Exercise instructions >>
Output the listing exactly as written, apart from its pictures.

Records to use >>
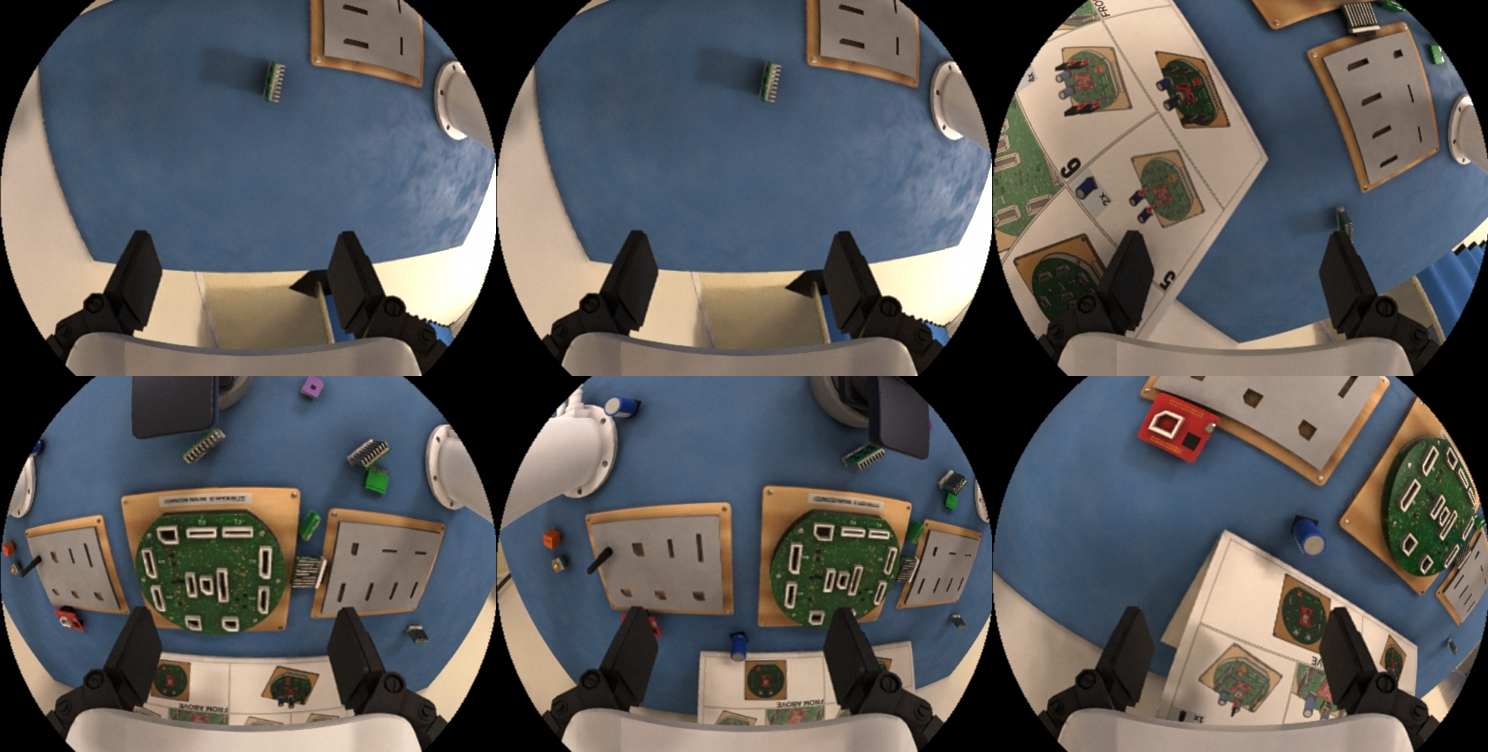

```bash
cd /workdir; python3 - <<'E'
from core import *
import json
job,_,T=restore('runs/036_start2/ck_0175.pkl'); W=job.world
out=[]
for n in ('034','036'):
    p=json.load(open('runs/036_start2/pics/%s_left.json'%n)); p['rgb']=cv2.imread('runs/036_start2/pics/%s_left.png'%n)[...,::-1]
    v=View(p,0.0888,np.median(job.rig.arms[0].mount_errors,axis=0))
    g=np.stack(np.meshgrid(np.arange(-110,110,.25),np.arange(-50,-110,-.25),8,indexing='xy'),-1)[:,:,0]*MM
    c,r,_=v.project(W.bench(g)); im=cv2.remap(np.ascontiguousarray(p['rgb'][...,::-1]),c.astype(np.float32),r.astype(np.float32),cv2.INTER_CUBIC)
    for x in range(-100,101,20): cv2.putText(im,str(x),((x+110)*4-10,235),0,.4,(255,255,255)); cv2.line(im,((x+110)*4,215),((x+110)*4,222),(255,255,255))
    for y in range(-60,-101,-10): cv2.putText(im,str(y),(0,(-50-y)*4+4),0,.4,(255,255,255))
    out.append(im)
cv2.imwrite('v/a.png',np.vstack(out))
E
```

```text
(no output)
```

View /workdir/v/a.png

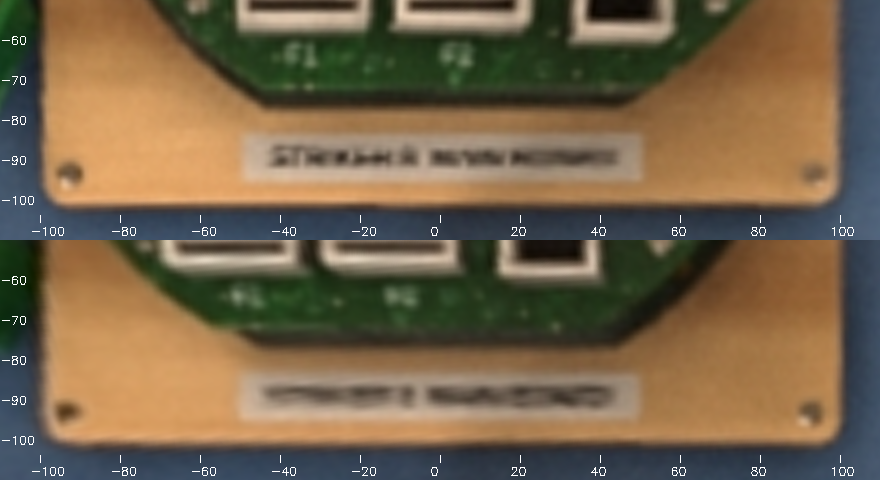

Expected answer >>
```bash
cd /workdir; python3 - <<'E'
from core import *
import json
job,_,T=restore('runs/036_start2/ck_0175.pkl'); W=job.world
out=[]
for n in ('034','036'):
    p=json.load(open('runs/036_start2/pics/%s_left.json'%n)); p['rgb']=cv2.imread('runs/036_start2/pics/%s_left.png'%n)[...,::-1]
    v=View(p,0.0888,np.median(job.rig.arms[0].mount_errors,axis=0))
    g=np.stack(np.meshgrid(np.arange(-110,110,.25),np.arange(-50,-110,-.25),8,indexing='xy'),-1)[:,:,0]*MM
    c,r,_=v.project(W.bench(g)); im=cv2.remap(np.ascontiguousarray(p['rgb'][...,::-1]),c.astype(np.float32),r.astype(np.float32),cv2.INTER_CUBIC)
    for x in range(-100,101,20): cv2.putText(im,str(x),((x+110)*4-10,235),0,.4,(255,255,255)); cv2.line(im,((x+110)*4,215),((x+110)*4,222),(255,255,255))
    for y in range(-60,-101,-10): cv2.putText(im,str(y),(0,(-50-y)*4+4),0,.4,(255,255,255))
    out.append(im)
cv2.imwrite('v/a.png',np.vstack(out))
E
```

```text
(no output)
```

View /workdir/v/a.png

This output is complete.